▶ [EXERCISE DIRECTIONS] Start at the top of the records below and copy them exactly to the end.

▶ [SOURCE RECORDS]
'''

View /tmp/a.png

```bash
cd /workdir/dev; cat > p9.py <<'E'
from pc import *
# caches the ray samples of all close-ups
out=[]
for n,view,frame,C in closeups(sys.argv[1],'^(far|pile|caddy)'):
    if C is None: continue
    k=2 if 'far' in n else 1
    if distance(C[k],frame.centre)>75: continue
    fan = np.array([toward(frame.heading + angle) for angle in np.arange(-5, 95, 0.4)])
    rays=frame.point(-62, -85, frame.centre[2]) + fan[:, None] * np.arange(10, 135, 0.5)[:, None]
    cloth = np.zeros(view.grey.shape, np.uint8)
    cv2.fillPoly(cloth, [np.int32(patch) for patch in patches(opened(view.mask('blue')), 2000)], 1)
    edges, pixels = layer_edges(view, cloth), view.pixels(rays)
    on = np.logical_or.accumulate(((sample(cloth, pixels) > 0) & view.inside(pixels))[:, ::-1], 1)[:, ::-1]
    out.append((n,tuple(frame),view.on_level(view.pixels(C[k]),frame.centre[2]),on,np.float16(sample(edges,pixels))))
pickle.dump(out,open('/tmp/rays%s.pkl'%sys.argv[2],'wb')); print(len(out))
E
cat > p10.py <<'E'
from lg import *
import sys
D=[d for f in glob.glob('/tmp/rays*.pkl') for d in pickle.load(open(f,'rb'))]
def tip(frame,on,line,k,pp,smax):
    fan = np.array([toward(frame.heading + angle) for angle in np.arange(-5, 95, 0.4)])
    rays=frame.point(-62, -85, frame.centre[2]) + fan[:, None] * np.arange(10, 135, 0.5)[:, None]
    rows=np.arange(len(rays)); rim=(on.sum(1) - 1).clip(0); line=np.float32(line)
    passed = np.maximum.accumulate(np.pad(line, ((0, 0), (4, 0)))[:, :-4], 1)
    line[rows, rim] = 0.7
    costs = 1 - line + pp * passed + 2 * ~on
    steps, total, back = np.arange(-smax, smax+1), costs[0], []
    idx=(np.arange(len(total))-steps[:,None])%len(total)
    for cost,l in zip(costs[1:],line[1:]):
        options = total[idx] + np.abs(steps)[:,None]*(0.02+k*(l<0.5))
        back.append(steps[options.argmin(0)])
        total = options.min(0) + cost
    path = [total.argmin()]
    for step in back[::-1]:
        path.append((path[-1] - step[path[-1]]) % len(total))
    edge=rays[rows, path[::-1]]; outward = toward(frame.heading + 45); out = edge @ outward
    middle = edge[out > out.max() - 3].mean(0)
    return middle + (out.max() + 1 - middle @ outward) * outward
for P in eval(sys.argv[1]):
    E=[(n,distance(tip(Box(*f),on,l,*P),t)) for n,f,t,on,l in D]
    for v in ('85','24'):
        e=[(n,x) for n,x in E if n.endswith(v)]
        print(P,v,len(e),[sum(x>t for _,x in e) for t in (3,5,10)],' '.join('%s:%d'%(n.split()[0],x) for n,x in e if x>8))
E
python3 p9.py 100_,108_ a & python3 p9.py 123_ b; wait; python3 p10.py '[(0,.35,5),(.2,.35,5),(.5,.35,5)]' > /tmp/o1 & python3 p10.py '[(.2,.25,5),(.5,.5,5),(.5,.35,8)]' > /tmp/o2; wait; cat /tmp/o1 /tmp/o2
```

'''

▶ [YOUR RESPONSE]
View /tmp/a.png

```bash
cd /workdir/dev; cat > p9.py <<'E'
from pc import *
# caches the ray samples of all close-ups
out=[]
for n,view,frame,C in closeups(sys.argv[1],'^(far|pile|caddy)'):
    if C is None: continue
    k=2 if 'far' in n else 1
    if distance(C[k],frame.centre)>75: continue
    fan = np.array([toward(frame.heading + angle) for angle in np.arange(-5, 95, 0.4)])
    rays=frame.point(-62, -85, frame.centre[2]) + fan[:, None] * np.arange(10, 135, 0.5)[:, None]
    cloth = np.zeros(view.grey.shape, np.uint8)
    cv2.fillPoly(cloth, [np.int32(patch) for patch in patches(opened(view.mask('blue')), 2000)], 1)
    edges, pixels = layer_edges(view, cloth), view.pixels(rays)
    on = np.logical_or.accumulate(((sample(cloth, pixels) > 0) & view.inside(pixels))[:, ::-1], 1)[:, ::-1]
    out.append((n,tuple(frame),view.on_level(view.pixels(C[k]),frame.centre[2]),on,np.float16(sample(edges,pixels))))
pickle.dump(out,open('/tmp/rays%s.pkl'%sys.argv[2],'wb')); print(len(out))
E
cat > p10.py <<'E'
from lg import *
import sys
D=[d for f in glob.glob('/tmp/rays*.pkl') for d in pickle.load(open(f,'rb'))]
def tip(frame,on,line,k,pp,smax):
    fan = np.array([toward(frame.heading + angle) for angle in np.arange(-5, 95, 0.4)])
    rays=frame.point(-62, -85, frame.centre[2]) + fan[:, None] * np.arange(10, 135, 0.5)[:, None]
    rows=np.arange(len(rays)); rim=(on.sum(1) - 1).clip(0); line=np.float32(line)
    passed = np.maximum.accumulate(np.pad(line, ((0, 0), (4, 0)))[:, :-4], 1)
    line[rows, rim] = 0.7
    costs = 1 - line + pp * passed + 2 * ~on
    steps, total, back = np.arange(-smax, smax+1), costs[0], []
    idx=(np.arange(len(total))-steps[:,None])%len(total)
    for cost,l in zip(costs[1:],line[1:]):
        options = total[idx] + np.abs(steps)[:,None]*(0.02+k*(l<0.5))
        back.append(steps[options.argmin(0)])
        total = options.min(0) + cost
    path = [total.argmin()]
    for step in back[::-1]:
        path.append((path[-1] - step[path[-1]]) % len(total))
    edge=rays[rows, path[::-1]]; outward = toward(frame.heading + 45); out = edge @ outward
    middle = edge[out > out.max() - 3].mean(0)
    return middle + (out.max() + 1 - middle @ outward) * outward
for P in eval(sys.argv[1]):
    E=[(n,distance(tip(Box(*f),on,l,*P),t)) for n,f,t,on,l in D]
    for v in ('85','24'):
        e=[(n,x) for n,x in E if n.endswith(v)]
        print(P,v,len(e),[sum(x>t for _,x in e) for t in (3,5,10)],' '.join('%s:%d'%(n.split()[0],x) for n,x in e if x>8))
E
python3 p9.py 100_,108_ a & python3 p9.py 123_ b; wait; python3 p10.py '[(0,.35,5),(.2,.35,5),(.5,.35,5)]' > /tmp/o1 & python3 p10.py '[(.2,.25,5),(.5,.5,5),(.5,.35,8)]' > /tmp/o2; wait; cat /tmp/o1 /tmp/o2
```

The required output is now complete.